The Zgłowiączka river is a 79 km long left-bank tributary of the Vistula. The area of its basin is 1495.6 km2. The river starts from the Głuszyński Canal, which has its sources near the village of Płowce. Zgłowiączka flows through Głuszyńskie Lake and joins the Vistula in Włocławek. Important tributaries of the river include: Chodeczka and Lubienka (right-handed) and Bachorze Canal (left-handed).

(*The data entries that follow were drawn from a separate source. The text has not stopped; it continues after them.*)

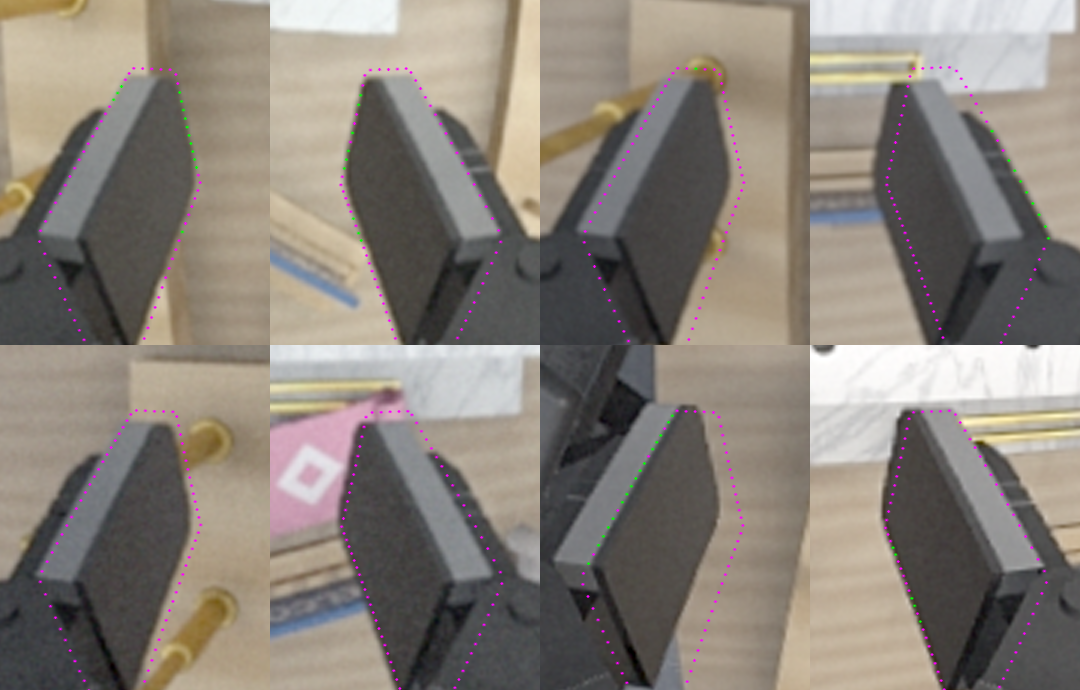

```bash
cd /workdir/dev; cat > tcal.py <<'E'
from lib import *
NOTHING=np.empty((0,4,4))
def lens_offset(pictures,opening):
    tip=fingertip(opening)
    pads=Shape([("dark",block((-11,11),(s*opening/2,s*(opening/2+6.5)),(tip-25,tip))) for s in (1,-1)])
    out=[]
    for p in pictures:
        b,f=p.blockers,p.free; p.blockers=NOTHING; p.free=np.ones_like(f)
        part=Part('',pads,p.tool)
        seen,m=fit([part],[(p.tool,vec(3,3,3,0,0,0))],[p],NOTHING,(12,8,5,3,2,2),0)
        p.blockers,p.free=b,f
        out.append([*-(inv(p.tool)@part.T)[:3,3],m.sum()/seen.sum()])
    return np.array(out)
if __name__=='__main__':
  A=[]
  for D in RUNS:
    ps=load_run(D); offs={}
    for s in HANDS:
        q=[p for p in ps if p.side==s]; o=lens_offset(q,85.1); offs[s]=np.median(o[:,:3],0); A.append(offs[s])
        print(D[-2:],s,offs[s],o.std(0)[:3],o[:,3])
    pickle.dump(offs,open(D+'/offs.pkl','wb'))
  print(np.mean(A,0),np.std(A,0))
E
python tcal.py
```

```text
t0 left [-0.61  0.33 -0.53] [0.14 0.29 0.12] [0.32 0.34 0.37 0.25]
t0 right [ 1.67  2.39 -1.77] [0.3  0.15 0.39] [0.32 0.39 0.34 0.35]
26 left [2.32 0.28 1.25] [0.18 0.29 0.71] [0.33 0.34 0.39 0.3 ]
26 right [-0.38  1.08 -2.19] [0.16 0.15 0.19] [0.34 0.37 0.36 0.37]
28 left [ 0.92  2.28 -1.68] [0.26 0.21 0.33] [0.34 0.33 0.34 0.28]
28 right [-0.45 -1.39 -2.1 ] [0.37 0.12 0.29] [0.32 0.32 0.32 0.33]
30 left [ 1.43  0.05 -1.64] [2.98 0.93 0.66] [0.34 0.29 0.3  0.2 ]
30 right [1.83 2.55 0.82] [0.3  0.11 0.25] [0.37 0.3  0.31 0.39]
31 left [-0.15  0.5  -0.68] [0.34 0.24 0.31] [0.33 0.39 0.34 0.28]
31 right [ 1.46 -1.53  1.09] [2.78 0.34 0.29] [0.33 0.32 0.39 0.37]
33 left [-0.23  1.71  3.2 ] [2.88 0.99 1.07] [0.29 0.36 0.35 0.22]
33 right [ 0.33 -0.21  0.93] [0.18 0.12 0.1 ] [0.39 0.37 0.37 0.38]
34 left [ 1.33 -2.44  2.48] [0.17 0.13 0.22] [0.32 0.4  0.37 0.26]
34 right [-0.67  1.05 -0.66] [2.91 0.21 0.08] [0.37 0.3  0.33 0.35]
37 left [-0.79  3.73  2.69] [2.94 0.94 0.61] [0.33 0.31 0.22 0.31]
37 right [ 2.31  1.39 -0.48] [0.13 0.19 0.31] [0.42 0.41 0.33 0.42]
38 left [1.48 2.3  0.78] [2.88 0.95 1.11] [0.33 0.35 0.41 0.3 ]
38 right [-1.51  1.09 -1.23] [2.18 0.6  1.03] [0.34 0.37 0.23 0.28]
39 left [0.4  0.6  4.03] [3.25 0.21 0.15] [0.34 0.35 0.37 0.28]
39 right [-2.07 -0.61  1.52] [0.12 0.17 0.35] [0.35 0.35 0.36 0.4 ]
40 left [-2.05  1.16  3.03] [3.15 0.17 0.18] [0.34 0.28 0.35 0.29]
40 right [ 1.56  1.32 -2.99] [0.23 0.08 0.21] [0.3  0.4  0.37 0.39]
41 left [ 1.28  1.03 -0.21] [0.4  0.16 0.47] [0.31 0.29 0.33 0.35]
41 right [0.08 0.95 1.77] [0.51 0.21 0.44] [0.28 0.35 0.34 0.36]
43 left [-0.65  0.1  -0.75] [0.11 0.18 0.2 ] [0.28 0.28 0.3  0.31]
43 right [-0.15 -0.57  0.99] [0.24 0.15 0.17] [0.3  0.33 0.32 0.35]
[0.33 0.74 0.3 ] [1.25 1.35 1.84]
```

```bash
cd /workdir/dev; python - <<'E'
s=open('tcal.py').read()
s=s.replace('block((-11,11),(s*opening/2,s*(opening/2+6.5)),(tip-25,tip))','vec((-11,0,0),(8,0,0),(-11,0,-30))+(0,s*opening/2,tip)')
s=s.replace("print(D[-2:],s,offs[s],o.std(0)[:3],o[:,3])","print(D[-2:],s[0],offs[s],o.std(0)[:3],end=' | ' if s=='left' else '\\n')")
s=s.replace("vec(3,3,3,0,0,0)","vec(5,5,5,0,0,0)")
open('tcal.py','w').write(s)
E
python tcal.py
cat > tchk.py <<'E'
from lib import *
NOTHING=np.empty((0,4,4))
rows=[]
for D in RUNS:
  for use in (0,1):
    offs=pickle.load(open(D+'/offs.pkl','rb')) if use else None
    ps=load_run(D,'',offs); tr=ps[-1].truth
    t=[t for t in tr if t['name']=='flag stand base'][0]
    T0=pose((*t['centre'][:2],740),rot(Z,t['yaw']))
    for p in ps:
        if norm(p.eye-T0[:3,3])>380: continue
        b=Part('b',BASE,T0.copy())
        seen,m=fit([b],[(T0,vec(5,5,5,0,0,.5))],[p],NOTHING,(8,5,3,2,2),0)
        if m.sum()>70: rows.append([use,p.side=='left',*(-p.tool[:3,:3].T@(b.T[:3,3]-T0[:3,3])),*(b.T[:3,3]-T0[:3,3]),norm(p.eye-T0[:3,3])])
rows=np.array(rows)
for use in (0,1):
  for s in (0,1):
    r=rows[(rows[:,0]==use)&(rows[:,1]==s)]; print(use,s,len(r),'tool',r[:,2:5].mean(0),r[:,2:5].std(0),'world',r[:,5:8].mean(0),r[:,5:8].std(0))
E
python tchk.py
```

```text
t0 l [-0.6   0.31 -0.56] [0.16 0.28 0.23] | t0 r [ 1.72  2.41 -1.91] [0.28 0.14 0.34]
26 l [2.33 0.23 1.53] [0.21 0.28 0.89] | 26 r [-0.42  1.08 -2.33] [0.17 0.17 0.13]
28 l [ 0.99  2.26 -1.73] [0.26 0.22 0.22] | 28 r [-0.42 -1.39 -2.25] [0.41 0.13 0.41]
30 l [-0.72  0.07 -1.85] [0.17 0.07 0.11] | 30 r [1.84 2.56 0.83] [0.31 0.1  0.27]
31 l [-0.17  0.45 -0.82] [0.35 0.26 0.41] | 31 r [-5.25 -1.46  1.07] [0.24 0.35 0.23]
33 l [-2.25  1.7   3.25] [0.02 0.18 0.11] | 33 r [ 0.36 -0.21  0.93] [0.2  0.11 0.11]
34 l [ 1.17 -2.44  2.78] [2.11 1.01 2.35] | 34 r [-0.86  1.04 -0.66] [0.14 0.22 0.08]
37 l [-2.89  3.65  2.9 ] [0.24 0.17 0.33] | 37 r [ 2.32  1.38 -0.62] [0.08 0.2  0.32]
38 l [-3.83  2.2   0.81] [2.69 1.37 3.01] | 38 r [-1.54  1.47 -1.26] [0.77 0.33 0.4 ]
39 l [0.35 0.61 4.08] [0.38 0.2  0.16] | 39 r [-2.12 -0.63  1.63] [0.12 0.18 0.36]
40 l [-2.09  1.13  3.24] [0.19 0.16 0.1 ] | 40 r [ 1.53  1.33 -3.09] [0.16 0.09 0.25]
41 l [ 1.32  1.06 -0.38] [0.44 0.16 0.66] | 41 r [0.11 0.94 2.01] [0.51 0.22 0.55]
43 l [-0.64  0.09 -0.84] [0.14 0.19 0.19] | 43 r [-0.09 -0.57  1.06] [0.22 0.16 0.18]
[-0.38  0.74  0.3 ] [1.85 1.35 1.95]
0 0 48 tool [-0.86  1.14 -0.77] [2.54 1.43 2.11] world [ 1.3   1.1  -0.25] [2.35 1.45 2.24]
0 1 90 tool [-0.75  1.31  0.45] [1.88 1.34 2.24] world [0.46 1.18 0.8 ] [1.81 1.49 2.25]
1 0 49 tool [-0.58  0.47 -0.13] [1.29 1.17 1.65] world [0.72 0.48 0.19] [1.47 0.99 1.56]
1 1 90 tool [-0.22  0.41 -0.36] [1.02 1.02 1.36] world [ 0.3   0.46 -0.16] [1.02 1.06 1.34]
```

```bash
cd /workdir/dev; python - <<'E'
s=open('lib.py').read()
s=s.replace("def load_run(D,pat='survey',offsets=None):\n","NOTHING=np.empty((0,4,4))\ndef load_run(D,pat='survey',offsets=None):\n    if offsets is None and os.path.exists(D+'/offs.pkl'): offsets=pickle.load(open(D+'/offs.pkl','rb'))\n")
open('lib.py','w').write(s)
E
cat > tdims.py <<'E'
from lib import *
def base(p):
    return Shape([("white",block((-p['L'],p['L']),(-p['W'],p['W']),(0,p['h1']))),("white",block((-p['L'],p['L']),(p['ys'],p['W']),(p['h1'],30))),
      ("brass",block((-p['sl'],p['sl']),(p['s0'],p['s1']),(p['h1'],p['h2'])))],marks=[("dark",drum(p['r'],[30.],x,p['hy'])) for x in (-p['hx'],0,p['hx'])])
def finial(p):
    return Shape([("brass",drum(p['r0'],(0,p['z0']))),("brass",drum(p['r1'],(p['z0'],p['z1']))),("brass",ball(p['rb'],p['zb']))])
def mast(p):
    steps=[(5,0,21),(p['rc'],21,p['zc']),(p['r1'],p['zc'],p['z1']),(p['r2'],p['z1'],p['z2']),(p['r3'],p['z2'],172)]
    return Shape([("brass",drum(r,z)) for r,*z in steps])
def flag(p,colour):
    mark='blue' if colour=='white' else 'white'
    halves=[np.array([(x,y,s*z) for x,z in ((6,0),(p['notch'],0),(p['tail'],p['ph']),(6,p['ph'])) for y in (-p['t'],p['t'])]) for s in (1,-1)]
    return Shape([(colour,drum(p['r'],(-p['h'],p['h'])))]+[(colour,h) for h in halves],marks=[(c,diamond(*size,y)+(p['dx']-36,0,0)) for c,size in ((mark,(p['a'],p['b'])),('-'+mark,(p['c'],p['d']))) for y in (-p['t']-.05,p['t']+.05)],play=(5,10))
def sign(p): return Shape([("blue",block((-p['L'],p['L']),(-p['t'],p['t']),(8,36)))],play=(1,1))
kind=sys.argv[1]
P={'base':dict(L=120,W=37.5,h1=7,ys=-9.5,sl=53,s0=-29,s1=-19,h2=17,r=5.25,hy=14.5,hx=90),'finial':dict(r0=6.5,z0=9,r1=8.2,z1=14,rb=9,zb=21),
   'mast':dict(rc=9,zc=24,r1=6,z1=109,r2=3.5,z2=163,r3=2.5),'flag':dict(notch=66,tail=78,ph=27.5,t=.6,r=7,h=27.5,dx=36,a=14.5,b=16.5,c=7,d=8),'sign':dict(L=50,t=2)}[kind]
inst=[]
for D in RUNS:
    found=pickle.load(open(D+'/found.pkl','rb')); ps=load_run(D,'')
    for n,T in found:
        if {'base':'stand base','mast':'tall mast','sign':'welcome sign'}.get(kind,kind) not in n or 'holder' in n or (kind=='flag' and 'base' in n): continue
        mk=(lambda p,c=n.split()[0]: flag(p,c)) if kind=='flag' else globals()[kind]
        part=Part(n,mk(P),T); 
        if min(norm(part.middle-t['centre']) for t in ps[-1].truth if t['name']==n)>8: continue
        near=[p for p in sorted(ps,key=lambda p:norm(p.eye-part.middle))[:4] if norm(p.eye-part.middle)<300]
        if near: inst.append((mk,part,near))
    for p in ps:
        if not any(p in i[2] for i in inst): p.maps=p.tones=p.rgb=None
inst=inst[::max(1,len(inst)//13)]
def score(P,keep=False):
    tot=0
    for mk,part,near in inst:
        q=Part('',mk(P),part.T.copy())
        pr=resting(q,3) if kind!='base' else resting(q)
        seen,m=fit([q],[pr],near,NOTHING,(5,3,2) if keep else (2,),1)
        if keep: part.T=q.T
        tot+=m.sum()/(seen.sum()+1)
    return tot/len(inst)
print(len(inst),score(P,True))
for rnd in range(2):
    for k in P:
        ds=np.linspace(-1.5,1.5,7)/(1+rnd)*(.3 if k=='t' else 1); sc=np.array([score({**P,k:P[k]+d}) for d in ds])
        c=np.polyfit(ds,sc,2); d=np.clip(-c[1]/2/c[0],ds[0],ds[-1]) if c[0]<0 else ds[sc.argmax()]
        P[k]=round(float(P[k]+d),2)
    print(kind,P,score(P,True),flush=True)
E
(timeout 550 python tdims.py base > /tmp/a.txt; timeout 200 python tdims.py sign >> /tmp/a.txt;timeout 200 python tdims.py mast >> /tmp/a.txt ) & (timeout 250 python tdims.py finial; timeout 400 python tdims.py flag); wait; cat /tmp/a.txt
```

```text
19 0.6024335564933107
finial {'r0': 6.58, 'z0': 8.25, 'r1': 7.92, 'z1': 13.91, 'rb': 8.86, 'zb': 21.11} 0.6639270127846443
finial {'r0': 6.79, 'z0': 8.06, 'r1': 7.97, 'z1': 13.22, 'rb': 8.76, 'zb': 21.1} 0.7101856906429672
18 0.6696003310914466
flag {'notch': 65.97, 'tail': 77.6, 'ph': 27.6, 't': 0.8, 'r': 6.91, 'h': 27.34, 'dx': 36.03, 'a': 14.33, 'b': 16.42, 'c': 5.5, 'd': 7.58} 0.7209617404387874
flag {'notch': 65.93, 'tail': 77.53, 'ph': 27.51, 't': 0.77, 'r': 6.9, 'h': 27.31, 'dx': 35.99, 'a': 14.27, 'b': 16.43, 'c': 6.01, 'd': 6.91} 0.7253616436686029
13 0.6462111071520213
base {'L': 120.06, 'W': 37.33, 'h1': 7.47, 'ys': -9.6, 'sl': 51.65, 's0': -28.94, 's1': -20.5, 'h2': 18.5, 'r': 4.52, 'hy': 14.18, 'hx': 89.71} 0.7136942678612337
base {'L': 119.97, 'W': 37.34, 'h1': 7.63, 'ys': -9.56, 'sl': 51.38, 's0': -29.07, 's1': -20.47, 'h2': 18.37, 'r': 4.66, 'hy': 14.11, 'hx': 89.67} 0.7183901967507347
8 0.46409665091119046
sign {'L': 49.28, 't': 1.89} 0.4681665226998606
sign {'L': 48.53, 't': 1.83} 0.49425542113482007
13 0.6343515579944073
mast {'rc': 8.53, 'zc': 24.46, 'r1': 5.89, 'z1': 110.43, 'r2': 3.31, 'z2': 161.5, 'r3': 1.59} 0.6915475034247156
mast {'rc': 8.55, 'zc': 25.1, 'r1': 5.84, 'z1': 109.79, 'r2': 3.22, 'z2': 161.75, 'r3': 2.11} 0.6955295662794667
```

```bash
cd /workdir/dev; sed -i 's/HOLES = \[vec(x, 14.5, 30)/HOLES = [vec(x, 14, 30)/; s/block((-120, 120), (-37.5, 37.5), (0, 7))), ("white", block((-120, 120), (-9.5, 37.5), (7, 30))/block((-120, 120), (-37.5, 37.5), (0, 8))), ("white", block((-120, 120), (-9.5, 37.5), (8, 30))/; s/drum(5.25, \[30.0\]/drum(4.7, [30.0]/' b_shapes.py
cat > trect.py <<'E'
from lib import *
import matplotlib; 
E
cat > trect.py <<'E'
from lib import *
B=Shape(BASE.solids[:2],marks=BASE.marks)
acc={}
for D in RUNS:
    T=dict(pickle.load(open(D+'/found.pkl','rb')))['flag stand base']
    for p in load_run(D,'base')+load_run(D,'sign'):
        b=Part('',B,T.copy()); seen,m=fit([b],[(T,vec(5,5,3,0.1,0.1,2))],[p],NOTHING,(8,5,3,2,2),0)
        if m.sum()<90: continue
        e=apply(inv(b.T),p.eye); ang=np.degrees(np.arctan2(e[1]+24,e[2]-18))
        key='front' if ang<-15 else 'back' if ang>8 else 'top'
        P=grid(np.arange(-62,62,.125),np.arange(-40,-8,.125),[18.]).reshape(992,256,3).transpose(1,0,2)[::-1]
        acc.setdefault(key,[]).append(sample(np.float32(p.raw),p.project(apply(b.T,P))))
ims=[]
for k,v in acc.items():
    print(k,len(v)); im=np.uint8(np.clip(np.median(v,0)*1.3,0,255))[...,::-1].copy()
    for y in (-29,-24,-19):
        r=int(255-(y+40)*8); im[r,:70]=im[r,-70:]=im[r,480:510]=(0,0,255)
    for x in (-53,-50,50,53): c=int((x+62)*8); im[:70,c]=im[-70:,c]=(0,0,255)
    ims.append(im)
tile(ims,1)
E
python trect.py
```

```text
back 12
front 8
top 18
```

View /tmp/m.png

Above the town of Lubraniec, the water is ranked as class IV purity, and below the town of Brześć Kujawski as class V purity (data from 2007/2008).

== Water sports ==
The kayaking route is characterized by its lowland nature and is relatively easy in terms of difficulty (except for some slightly difficult sections below Nowy Młyn). Its difficulty scale is assessed as U3 (permanent portages due to sandbanks, fallen trees and wicker thickets in the current). In the attractiveness scale it is categorised as **, i.e. picturesque. The route is available on the whole length only when the water level is higher than average - in spring or after rainfall. Since 1990 the Włooławek branch of PTTK (Polish Tourist and Sightseeing Society) - Włocławek Water Club has been organizing canoeing on the river (about 55 km, from Orle to Sienkiewicz Park in Włocławek).